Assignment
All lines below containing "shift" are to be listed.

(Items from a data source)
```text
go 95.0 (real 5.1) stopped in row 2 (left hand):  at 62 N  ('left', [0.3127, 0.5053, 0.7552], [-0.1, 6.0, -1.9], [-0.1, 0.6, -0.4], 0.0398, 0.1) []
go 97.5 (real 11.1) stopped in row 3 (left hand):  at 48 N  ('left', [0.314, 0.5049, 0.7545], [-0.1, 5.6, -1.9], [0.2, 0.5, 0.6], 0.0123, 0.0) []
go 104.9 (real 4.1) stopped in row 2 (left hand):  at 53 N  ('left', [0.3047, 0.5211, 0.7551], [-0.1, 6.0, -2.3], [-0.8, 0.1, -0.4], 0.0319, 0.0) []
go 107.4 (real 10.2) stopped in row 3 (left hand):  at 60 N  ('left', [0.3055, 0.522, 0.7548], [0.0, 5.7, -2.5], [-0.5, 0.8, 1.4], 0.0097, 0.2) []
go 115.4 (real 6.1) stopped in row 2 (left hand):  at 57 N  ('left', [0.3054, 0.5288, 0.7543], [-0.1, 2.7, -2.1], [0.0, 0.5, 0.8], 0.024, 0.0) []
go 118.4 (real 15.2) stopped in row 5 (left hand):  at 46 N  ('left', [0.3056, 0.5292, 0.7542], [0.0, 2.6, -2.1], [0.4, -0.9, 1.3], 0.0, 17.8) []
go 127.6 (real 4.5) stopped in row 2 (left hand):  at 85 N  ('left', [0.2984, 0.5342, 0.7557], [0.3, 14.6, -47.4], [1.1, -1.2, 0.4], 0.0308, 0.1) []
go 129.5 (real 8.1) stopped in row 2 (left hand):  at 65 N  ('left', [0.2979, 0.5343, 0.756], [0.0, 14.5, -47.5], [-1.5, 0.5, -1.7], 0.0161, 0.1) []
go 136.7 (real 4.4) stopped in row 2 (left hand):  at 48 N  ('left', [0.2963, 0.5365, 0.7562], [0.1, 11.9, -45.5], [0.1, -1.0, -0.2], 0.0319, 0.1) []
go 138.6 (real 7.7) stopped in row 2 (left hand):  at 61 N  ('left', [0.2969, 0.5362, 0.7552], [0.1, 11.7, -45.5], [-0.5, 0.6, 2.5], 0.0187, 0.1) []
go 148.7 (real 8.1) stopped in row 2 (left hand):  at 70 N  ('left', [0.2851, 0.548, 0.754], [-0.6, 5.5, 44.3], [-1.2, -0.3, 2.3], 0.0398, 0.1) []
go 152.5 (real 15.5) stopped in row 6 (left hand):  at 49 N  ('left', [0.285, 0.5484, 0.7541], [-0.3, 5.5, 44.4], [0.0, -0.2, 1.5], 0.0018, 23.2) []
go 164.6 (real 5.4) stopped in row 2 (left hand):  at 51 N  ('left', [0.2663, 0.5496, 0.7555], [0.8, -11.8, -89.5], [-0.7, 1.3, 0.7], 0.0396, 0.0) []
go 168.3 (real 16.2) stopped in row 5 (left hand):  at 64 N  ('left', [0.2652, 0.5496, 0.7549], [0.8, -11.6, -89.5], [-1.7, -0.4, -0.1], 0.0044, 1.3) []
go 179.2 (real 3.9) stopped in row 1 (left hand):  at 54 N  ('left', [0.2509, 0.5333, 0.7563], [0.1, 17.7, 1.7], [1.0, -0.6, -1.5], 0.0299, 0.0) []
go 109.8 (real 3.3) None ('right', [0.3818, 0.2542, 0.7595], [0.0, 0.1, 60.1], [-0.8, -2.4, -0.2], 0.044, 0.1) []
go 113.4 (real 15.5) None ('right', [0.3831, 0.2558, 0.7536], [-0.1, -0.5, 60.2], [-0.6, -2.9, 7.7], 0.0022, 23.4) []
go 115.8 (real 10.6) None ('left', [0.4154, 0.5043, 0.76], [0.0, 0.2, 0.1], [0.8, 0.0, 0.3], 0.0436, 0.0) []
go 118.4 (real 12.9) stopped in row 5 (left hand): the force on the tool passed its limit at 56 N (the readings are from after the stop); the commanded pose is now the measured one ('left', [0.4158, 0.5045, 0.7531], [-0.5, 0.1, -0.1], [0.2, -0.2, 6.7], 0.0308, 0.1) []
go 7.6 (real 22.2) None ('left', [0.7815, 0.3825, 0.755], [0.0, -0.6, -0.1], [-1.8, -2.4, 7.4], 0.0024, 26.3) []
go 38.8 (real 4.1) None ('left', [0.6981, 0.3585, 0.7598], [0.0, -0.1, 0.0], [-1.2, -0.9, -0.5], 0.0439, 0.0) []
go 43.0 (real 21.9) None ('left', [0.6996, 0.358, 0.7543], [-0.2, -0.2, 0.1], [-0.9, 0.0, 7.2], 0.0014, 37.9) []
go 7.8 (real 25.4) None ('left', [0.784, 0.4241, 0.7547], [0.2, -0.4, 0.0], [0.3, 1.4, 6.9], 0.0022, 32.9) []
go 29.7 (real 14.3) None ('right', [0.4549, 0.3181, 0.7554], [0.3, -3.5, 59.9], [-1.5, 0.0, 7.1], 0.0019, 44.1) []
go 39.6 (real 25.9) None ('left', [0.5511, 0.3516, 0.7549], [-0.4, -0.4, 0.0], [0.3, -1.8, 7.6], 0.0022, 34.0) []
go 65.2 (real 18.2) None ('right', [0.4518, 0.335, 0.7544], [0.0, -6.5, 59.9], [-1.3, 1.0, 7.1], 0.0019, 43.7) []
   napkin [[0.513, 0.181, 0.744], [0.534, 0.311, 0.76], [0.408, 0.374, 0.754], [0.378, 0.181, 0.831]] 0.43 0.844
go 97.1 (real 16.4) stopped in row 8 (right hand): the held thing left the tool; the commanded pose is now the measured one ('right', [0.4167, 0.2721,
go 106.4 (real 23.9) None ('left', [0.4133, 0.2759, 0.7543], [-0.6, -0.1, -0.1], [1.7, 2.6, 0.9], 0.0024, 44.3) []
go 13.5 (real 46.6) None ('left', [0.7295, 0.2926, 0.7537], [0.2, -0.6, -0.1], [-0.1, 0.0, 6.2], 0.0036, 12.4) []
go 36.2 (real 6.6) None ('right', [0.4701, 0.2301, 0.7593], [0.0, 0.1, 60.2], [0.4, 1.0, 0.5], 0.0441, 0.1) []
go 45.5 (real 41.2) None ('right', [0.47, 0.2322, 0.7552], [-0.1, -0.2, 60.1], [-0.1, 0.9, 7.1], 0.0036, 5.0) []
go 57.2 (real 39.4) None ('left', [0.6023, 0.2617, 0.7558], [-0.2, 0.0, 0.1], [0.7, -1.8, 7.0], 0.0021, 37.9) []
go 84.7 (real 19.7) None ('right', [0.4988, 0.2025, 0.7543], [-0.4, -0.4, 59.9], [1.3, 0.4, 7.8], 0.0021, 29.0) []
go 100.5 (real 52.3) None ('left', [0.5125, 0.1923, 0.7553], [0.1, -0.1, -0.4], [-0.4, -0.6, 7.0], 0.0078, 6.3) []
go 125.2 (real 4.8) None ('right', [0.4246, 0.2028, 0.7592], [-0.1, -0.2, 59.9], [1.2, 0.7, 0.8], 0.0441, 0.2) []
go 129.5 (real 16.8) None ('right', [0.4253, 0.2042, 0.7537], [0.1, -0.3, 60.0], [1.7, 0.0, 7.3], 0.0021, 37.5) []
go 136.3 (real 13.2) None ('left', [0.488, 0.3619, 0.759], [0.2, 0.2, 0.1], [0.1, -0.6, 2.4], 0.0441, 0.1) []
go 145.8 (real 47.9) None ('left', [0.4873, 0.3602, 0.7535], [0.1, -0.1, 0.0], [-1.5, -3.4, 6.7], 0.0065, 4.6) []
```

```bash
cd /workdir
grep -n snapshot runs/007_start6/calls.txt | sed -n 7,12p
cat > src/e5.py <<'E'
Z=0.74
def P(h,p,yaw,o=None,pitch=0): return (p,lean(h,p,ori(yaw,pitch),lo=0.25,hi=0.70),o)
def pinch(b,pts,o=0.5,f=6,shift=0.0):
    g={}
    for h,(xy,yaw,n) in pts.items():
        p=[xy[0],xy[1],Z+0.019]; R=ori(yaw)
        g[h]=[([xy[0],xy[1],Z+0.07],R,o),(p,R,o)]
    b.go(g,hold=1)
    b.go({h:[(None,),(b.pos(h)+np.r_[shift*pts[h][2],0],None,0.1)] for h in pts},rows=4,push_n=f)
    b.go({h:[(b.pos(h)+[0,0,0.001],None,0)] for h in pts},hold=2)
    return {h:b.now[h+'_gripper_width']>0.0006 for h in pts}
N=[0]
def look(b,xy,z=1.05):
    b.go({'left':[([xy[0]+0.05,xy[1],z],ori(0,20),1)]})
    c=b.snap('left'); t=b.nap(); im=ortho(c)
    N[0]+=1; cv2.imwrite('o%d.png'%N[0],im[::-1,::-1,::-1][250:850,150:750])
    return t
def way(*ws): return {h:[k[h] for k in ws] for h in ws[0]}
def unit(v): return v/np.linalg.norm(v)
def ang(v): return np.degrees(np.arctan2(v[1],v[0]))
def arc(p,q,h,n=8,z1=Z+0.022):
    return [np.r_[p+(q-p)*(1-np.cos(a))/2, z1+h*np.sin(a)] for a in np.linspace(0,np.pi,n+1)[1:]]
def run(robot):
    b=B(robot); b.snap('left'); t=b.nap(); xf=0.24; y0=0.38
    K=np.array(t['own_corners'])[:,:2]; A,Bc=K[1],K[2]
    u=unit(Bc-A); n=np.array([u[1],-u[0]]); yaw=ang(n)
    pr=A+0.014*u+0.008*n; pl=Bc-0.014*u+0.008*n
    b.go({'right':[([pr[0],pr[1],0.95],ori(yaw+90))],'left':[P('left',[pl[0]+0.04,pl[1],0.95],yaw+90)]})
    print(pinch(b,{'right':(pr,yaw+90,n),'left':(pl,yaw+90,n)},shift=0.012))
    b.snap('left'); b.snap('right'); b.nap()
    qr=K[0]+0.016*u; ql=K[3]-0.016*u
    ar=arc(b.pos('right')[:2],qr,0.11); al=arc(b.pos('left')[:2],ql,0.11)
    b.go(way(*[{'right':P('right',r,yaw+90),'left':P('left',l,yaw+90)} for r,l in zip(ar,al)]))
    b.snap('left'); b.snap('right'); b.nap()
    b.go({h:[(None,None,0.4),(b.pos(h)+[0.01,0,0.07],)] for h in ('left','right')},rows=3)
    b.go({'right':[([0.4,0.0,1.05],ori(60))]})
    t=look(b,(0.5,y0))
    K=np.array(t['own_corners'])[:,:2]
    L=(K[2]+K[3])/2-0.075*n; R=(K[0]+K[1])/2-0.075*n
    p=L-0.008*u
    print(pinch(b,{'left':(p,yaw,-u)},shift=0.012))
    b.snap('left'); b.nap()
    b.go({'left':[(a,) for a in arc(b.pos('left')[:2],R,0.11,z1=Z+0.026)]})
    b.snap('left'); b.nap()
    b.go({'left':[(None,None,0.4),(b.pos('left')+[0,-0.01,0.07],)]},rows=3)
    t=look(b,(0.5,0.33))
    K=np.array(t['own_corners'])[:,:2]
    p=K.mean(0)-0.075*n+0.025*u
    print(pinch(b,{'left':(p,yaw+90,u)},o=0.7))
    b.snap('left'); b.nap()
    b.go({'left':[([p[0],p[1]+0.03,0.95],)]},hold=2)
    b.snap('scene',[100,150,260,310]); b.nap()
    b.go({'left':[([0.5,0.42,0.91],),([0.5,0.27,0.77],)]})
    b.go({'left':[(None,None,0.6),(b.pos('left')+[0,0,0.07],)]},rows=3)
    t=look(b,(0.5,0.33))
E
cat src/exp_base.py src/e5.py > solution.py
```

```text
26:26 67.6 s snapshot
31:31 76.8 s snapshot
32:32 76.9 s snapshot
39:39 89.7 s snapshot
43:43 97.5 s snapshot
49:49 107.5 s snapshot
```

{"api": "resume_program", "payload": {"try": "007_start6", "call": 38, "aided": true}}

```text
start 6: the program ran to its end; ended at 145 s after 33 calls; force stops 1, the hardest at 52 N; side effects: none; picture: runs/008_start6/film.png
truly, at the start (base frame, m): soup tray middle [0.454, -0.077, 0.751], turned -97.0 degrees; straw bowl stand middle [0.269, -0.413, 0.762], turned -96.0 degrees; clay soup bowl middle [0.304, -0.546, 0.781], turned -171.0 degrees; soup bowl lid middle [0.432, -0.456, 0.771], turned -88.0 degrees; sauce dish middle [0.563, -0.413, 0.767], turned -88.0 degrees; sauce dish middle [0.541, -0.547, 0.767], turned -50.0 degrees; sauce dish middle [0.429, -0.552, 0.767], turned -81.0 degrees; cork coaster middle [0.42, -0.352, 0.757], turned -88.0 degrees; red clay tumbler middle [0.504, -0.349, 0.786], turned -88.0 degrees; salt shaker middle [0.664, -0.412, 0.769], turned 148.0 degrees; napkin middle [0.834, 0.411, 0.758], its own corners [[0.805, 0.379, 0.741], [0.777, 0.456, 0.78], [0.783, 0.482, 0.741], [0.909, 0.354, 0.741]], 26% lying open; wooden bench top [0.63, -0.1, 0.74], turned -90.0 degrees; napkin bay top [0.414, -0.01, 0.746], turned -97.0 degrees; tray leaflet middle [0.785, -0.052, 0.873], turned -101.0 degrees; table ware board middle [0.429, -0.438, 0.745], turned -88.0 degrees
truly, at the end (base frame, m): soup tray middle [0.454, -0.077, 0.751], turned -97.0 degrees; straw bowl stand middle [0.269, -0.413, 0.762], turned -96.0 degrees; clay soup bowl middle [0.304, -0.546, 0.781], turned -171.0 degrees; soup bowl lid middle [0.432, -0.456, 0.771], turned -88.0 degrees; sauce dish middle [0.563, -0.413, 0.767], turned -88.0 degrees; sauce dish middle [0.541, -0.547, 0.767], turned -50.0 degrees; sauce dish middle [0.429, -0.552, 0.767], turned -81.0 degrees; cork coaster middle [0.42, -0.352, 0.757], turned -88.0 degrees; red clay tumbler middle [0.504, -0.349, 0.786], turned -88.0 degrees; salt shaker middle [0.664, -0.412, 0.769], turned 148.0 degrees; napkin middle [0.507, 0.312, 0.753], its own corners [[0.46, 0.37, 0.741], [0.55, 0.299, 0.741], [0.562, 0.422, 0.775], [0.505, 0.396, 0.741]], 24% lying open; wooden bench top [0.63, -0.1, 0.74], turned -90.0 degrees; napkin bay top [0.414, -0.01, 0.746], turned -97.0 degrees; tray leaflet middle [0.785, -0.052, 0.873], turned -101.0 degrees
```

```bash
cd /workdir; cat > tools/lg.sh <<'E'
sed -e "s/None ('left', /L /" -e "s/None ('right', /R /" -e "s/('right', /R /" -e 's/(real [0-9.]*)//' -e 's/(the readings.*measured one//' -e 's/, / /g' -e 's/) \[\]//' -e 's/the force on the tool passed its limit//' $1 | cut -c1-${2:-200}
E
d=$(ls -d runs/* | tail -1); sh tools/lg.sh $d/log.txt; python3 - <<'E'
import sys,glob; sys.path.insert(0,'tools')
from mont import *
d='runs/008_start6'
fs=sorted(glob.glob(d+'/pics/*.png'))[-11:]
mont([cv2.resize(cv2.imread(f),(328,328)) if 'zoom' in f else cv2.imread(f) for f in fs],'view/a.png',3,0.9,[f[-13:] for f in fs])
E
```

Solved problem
def pinch(b,pts,o=0.5,f=6,shift=0.0):
    b.go({h:[(None,),(b.pos(h)+np.r_[shift*pts[h][2],0],None,0.1)] for h in pts},rows=4,push_n=f)
    print(pinch(b,{'right':(pr,yaw+90,n),'left':(pl,yaw+90,n)},shift=0.012))
    print(pinch(b,{'left':(p,yaw,-u)},shift=0.012))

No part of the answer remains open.